The lack of portfolio allocation/weightings control was the second greatest obstacle with 53.3% of investors and fund of funds managers reporting this. However, with more than 50% of the sample invested in non-listed but not via fund of funds, this may be more a reflection of the sample. The two obstacles that were highlighted by investors but downplayed by fund of funds managers are those of potential conflicts of interest and alignment of interest. Conflicts of interest are in many cases linked to the strength of the Chinese walls within organisations, an issue that pure fund of funds managers sidestep easily. Fund managers that do not have a multi-manager or fund of funds operation have raised concerns about distributing fund memoranda to fund of funds working within broader real estate fund management houses as these in theory could be passed on to the funds' team and used for competitor analysis.There are also concerns over fund of funds managers investing in their own in-house funds. The concerns from investors for this practice are whether the in-house fund is the best-in-class fund of that type within the market. There are also issues around the fund management house receiving two lots of fees from the investor. Fund of funds managers that invest in internal funds stress that their team would work independently from the funds team and that it maintains a strong scrutiny process for this type of investment.
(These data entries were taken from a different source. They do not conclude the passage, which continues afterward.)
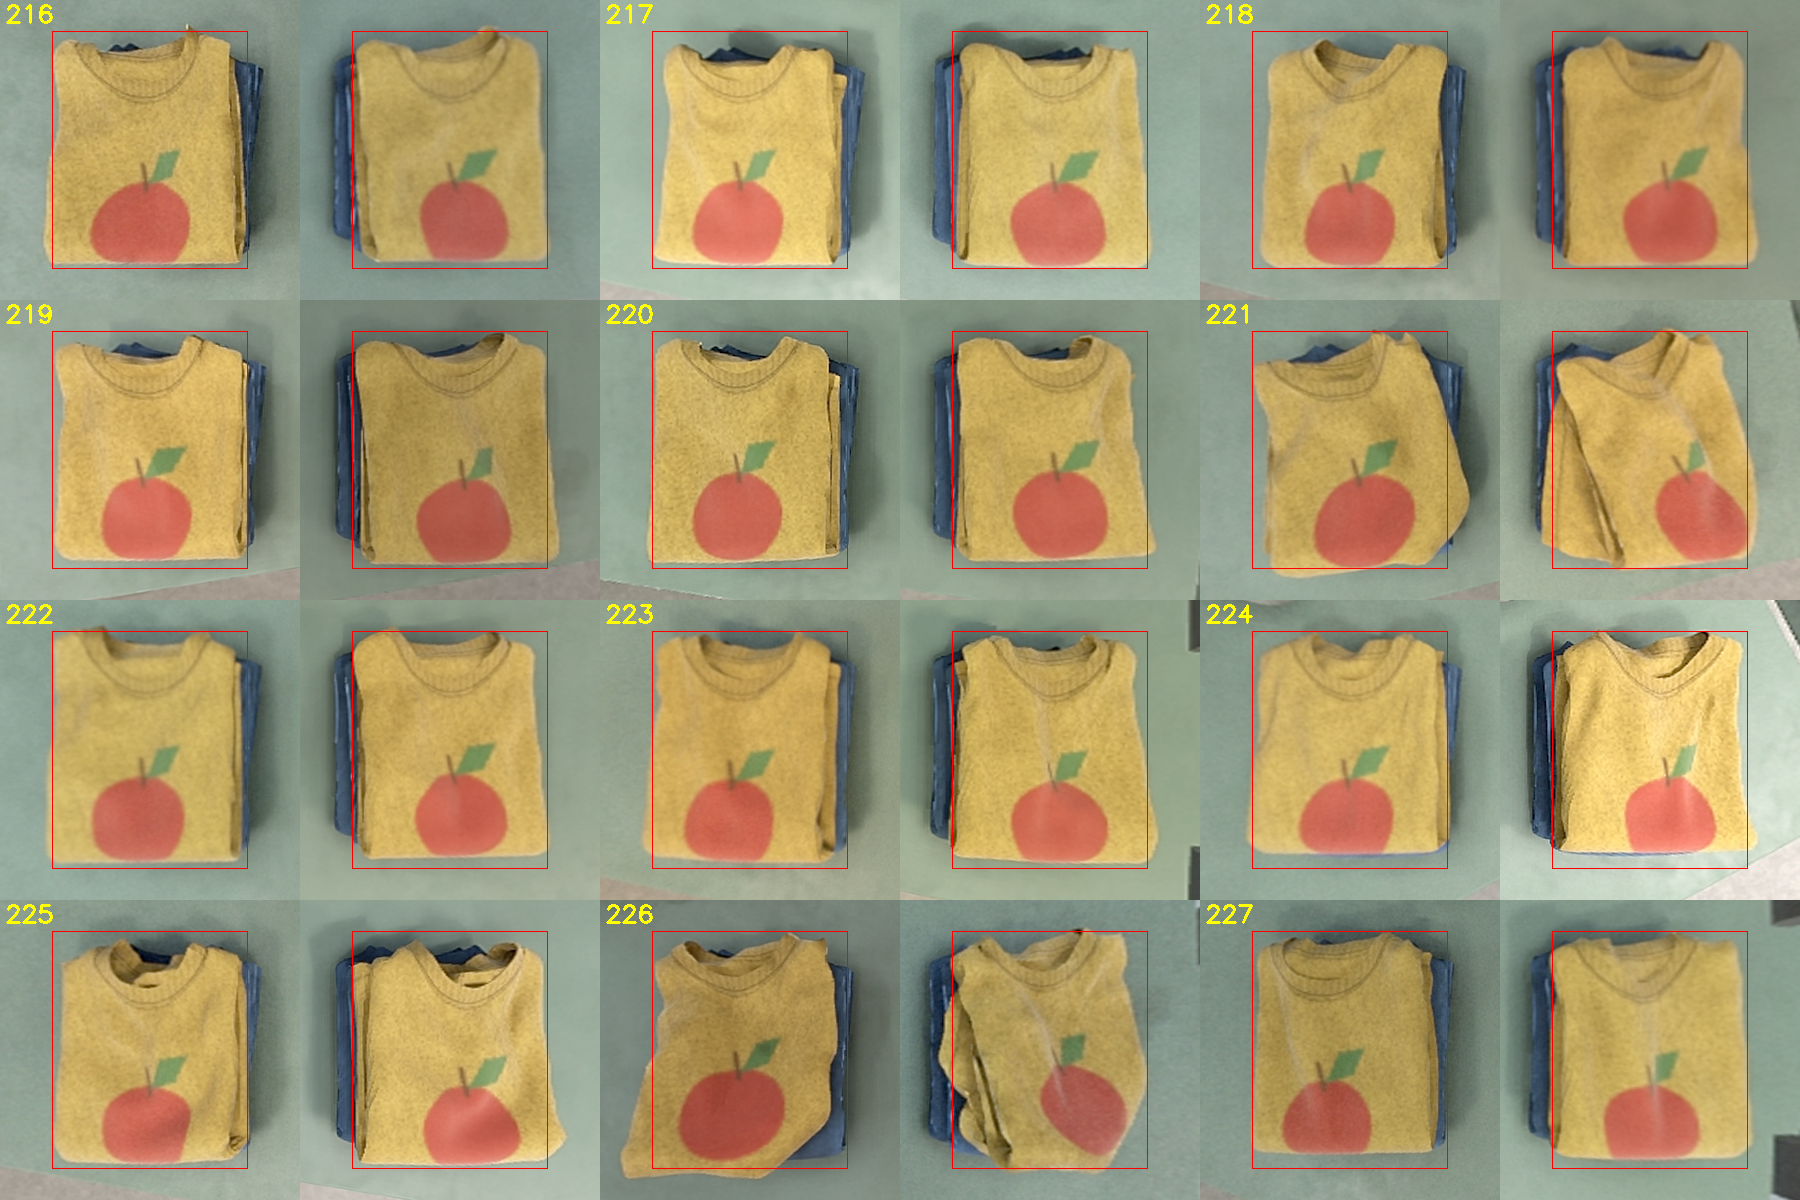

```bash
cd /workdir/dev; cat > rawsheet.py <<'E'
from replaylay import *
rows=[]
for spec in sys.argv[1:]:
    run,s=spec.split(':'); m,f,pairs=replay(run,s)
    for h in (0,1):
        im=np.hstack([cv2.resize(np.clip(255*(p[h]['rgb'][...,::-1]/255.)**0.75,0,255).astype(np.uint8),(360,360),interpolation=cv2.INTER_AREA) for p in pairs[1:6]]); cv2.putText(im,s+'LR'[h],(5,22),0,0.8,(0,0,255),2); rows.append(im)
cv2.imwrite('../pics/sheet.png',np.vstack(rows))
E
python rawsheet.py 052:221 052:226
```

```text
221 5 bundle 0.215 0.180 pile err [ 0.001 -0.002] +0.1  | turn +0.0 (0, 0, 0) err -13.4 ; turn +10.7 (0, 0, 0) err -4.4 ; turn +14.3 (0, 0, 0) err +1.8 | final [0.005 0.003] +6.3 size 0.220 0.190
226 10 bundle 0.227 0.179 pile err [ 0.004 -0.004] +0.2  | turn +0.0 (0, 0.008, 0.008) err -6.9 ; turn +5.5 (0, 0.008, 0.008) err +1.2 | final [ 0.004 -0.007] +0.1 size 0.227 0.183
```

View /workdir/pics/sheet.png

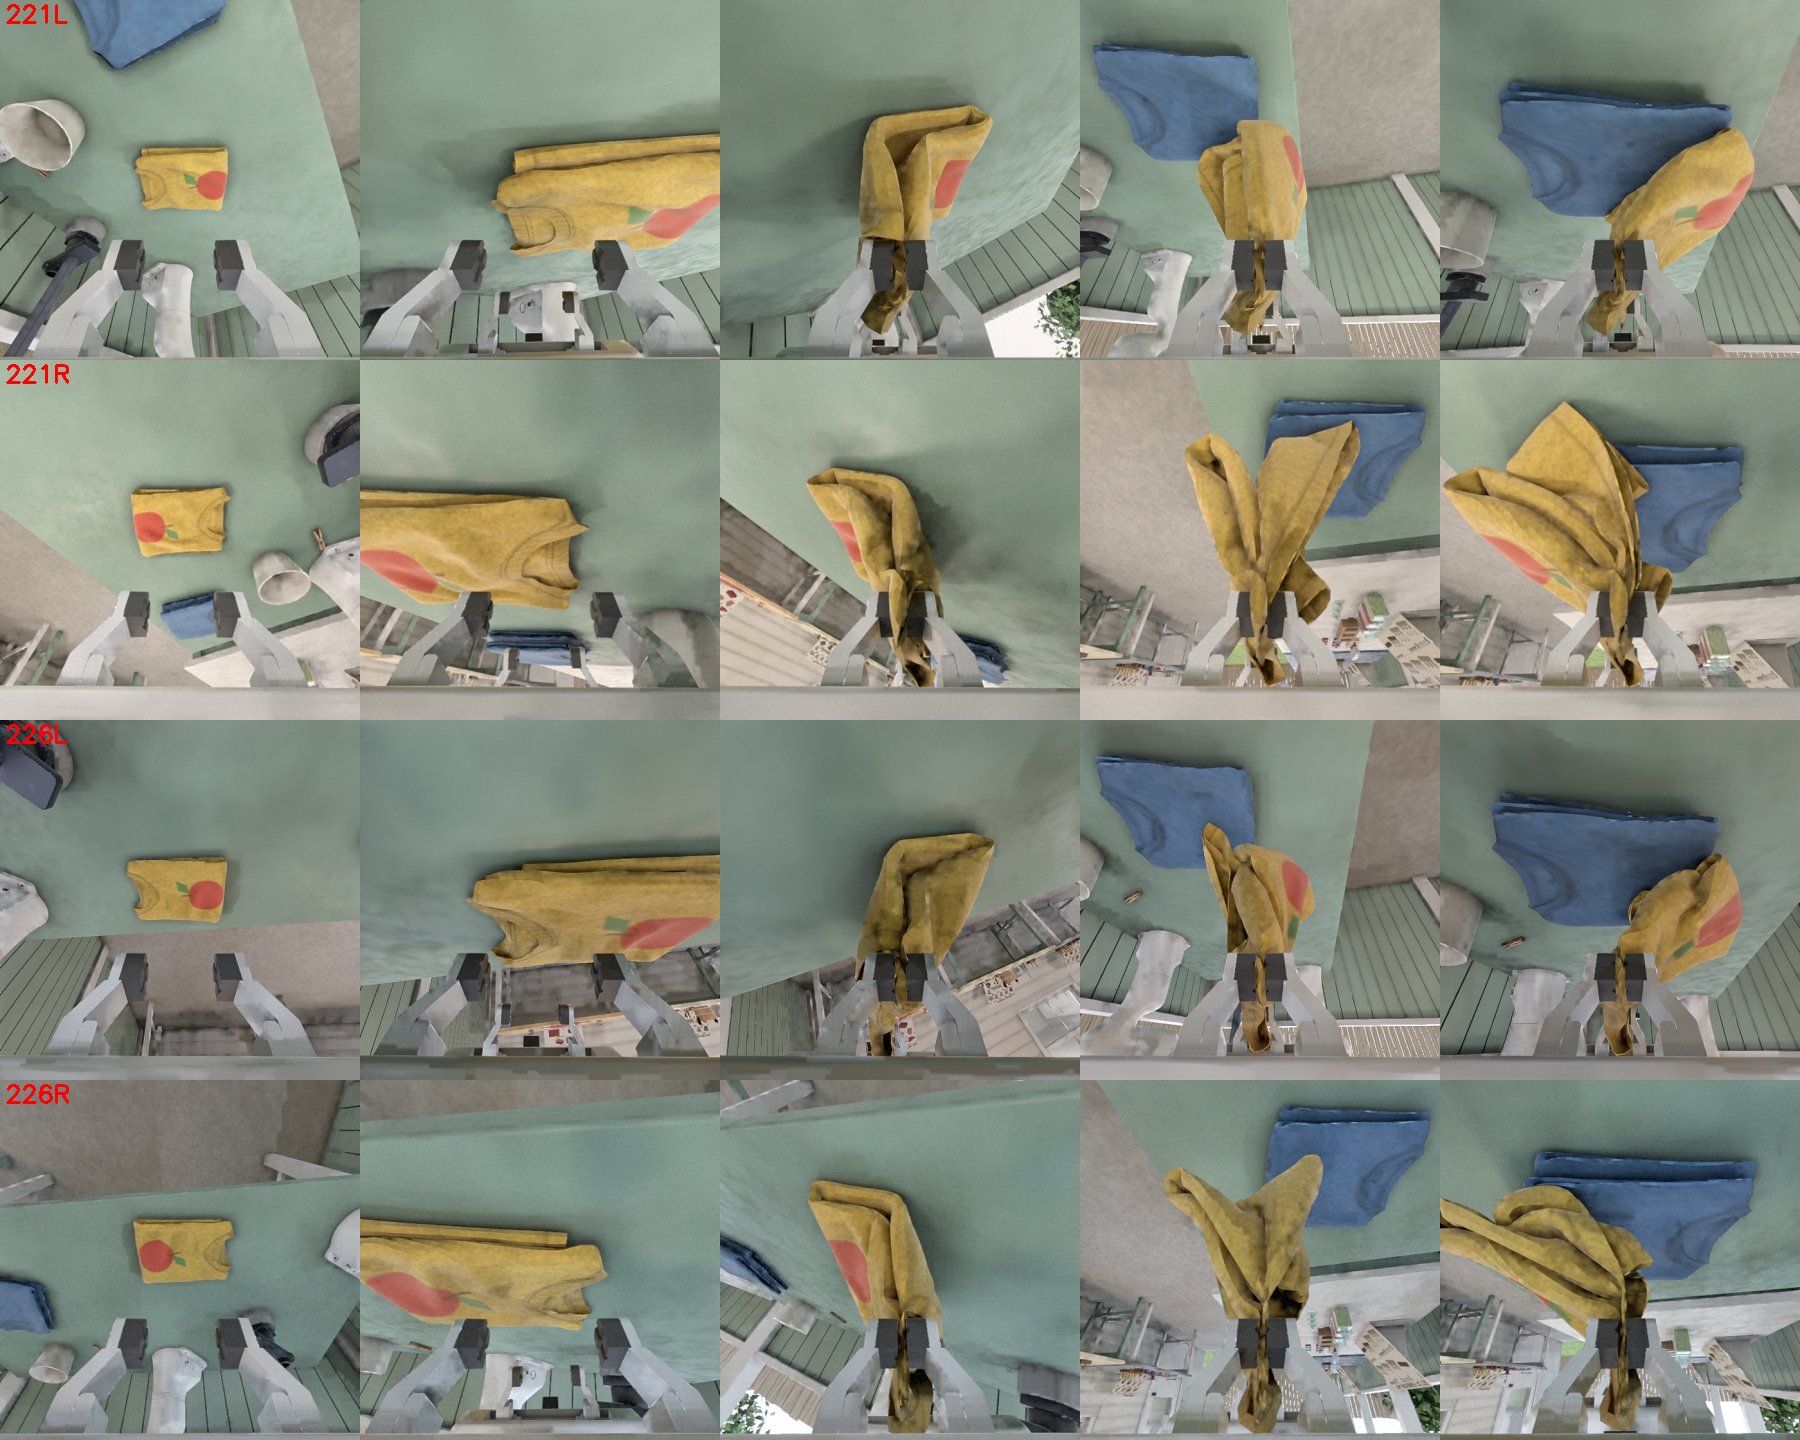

The results from our fund of funds survey show that investing in the fund managers' own funds is not a favoured approach within the industry, with 20.6% ruling out the approach for their current strategies. However, this is influenced by the fact that some respondents run stand-alone fund of funds operations so have no funds to invest in. When a fund of funds manager runs several vehicles, investors commonly raise concerns about which fund investment is allocated to which fund of funds, particularly as many invest across the style classifications to produce a blended return. Fund of funds managers tend to have a policy to deal with these potential conflicts with the solution likely to be that each fund of funds gets a pro-rata share of the investment. In practice, the likelihood of it happening tends to be rare as fund of funds managers with several vehicles will have gone through the investment periods for these vehicles at different times and work this way to avoid the conflict.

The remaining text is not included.